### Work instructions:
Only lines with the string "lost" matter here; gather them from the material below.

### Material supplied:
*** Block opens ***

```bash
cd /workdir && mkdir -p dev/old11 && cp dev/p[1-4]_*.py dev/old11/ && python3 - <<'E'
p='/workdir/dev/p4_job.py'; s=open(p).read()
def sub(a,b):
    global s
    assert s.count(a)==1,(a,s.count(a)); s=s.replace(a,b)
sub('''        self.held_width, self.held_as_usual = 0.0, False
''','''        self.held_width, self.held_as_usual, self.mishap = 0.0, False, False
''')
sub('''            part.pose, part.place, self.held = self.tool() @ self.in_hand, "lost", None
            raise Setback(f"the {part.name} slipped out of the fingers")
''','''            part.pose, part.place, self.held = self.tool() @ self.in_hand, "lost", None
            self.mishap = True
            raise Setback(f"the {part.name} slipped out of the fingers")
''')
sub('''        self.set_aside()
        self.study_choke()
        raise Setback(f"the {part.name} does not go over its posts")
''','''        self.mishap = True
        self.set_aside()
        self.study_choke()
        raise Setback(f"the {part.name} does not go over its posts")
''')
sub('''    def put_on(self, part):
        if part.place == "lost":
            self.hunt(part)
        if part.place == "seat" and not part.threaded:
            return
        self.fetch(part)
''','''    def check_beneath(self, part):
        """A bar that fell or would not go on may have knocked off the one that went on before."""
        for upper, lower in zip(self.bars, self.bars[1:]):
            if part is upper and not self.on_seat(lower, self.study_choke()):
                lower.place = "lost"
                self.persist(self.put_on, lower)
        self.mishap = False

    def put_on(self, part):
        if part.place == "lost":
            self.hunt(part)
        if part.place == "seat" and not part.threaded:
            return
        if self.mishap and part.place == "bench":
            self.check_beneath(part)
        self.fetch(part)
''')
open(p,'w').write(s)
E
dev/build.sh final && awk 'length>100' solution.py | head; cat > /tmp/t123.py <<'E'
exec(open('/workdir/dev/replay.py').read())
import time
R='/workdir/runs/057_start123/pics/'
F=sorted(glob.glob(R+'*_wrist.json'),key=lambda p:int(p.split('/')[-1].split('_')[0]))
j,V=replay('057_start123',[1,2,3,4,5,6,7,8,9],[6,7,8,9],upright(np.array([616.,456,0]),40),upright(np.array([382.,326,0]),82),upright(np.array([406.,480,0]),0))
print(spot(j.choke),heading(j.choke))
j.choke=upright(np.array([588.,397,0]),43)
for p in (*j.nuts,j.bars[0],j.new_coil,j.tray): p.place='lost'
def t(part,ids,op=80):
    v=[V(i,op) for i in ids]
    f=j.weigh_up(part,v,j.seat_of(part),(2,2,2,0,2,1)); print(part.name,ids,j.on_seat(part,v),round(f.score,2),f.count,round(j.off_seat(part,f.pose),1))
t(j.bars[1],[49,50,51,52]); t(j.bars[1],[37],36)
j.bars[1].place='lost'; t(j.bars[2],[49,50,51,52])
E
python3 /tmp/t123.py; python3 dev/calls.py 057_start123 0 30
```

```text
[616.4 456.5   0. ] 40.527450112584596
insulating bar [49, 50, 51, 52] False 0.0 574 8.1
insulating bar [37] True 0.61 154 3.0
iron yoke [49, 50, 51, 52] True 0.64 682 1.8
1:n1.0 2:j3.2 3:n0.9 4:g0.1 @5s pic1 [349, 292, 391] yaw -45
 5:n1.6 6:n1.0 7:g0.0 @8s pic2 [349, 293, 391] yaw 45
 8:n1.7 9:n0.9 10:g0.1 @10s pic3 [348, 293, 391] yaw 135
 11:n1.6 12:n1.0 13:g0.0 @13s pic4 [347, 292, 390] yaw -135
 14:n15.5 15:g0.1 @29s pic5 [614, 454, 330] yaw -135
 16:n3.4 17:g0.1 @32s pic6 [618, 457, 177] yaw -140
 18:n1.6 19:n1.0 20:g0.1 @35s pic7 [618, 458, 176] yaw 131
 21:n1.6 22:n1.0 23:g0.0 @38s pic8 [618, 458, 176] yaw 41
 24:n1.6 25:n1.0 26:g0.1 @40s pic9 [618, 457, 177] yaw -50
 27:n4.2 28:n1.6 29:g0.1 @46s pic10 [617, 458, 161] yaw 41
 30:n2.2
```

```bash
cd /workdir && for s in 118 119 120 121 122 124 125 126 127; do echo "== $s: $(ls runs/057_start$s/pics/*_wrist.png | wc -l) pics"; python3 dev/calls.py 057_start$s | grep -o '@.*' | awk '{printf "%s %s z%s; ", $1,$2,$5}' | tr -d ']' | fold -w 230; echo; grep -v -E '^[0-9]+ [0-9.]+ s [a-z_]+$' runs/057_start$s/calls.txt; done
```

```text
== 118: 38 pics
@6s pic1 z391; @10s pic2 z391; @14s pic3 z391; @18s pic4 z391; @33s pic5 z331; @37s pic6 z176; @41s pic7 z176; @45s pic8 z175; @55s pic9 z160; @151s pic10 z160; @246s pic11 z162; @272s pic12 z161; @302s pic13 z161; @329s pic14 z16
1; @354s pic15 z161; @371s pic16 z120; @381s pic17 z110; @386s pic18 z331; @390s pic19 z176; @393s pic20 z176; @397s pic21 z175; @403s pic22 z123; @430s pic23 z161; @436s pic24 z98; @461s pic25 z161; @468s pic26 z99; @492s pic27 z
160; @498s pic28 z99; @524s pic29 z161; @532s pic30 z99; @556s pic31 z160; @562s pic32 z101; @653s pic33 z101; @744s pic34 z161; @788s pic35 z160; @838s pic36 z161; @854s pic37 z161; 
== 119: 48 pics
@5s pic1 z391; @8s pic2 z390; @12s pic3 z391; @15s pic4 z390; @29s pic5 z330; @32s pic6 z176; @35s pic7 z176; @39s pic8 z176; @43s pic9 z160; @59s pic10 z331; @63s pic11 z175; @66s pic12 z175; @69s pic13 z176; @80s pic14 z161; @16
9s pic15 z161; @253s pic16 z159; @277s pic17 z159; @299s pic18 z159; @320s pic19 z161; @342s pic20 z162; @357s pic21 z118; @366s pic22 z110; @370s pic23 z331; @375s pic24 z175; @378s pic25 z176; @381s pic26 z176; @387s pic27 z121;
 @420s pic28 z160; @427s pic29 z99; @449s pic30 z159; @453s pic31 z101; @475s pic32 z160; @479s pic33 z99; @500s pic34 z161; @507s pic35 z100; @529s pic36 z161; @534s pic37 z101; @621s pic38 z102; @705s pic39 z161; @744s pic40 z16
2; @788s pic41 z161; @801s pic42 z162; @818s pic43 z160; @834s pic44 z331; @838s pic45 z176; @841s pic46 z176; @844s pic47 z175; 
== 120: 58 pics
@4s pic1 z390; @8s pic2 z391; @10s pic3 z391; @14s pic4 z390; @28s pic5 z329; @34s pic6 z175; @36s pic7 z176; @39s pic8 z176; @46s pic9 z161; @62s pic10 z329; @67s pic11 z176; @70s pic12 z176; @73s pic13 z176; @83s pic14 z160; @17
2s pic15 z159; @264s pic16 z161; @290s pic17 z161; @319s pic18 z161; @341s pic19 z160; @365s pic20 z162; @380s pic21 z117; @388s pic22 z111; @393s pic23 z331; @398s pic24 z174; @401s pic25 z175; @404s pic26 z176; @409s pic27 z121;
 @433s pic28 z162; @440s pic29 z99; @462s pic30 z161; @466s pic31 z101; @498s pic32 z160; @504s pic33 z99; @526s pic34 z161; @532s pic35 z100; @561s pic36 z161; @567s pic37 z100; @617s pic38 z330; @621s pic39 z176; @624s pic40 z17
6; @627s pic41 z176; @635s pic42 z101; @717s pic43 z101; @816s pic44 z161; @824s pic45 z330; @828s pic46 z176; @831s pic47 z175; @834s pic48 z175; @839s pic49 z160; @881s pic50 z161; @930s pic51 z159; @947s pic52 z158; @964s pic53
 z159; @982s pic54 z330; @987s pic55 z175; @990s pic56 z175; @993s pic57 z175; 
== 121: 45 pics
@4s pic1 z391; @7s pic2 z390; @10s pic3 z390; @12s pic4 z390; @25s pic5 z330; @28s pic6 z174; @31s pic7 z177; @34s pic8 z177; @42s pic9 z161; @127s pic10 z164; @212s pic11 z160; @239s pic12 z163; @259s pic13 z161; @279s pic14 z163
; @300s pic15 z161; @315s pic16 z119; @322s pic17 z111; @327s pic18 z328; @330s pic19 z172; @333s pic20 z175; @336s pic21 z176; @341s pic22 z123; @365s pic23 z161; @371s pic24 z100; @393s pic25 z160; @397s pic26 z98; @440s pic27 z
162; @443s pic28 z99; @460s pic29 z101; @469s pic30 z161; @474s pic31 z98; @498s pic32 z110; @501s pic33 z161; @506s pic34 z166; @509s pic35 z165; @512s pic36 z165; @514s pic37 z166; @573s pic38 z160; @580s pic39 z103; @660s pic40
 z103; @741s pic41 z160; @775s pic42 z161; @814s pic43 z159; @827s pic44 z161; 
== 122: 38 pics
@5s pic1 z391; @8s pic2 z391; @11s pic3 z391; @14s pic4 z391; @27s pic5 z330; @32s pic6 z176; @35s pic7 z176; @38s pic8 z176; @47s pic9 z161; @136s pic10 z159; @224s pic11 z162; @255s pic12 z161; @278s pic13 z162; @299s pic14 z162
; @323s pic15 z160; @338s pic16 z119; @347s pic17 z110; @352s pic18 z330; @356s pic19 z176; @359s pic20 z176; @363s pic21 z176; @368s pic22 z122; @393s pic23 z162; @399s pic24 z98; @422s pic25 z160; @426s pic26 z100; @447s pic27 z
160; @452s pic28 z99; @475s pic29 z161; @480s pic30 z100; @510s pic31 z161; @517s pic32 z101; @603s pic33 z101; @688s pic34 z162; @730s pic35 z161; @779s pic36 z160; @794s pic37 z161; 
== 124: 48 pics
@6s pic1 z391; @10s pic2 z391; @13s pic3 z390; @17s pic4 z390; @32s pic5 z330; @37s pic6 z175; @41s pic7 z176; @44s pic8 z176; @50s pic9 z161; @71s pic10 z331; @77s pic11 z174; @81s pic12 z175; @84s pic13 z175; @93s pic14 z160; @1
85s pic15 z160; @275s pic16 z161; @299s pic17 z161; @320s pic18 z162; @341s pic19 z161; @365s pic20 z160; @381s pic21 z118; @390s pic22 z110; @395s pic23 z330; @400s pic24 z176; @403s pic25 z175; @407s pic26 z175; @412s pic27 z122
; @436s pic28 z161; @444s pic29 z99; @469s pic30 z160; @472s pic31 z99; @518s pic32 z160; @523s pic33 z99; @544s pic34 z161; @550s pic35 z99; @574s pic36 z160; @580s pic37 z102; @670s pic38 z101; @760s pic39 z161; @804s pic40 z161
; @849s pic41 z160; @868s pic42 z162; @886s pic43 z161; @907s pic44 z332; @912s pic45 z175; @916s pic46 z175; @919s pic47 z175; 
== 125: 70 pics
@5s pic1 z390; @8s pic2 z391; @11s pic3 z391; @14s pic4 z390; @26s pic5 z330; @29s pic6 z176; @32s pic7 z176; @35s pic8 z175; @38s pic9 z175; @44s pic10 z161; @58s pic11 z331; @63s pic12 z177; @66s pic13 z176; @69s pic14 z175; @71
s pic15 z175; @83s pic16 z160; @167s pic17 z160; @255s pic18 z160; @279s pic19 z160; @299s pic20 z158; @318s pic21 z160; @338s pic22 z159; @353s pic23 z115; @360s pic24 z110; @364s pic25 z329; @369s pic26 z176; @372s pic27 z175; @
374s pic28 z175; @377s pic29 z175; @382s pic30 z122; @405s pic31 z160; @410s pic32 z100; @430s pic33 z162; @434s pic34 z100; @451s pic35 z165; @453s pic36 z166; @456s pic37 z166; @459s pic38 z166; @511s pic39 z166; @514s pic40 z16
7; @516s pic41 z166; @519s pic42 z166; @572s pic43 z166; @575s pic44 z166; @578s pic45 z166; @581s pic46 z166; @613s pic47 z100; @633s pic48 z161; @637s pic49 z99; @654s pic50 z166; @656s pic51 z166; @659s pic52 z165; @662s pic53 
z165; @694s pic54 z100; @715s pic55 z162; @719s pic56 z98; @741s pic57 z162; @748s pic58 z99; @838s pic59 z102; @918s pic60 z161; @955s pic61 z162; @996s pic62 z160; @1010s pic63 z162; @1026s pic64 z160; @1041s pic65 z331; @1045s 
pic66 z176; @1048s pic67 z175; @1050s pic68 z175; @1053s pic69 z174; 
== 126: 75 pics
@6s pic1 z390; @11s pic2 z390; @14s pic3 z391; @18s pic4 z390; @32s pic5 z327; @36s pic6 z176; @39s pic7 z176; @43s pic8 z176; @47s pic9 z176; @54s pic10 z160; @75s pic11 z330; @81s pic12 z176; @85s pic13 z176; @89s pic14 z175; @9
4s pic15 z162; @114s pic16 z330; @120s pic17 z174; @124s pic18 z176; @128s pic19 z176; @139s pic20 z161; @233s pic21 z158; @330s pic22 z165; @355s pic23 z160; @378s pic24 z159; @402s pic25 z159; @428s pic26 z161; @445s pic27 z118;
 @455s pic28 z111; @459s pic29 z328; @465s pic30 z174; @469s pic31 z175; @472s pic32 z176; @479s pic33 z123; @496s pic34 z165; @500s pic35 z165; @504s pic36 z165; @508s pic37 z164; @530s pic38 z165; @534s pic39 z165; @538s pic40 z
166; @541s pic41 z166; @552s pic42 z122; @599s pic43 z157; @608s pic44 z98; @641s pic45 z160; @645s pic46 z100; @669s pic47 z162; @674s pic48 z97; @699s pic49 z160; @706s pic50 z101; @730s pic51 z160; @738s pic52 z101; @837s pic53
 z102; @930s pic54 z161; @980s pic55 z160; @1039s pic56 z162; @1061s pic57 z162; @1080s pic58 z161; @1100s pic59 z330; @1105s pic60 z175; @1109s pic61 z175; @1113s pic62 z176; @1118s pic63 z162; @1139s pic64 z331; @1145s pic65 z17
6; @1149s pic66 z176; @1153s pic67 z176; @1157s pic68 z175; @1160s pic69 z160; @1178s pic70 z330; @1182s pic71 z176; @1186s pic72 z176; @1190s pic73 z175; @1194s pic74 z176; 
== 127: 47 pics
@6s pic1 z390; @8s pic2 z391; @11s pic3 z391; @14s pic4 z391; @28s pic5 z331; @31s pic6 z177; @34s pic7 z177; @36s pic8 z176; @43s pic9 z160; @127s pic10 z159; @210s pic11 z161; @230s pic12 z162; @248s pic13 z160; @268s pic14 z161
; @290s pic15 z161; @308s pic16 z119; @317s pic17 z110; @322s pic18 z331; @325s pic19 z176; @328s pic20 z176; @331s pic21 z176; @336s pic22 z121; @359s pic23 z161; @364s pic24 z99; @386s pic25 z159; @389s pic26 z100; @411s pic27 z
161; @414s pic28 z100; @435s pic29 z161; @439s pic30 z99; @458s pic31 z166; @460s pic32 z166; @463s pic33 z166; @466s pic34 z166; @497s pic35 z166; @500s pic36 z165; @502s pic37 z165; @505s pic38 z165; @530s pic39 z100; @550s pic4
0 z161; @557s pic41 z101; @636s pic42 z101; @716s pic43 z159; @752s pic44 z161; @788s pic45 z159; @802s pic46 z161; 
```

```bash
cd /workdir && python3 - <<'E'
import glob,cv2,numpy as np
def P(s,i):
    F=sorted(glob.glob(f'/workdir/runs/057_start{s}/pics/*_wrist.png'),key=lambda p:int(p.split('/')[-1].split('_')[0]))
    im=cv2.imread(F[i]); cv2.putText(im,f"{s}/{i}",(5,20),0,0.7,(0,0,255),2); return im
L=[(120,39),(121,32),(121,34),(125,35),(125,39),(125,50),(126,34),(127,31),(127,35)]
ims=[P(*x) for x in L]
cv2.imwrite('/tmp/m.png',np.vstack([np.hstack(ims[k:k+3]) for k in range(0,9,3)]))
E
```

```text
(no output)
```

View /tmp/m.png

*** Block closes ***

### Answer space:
sub('''            part.pose, part.place, self.held = self.tool() @ self.in_hand, "lost", None
''','''            part.pose, part.place, self.held = self.tool() @ self.in_hand, "lost", None
        if part.place == "lost":
                lower.place = "lost"
        if part.place == "lost":
for p in (*j.nuts,j.bars[0],j.new_coil,j.tray): p.place='lost'
j.bars[1].place='lost'; t(j.bars[2],[49,50,51,52])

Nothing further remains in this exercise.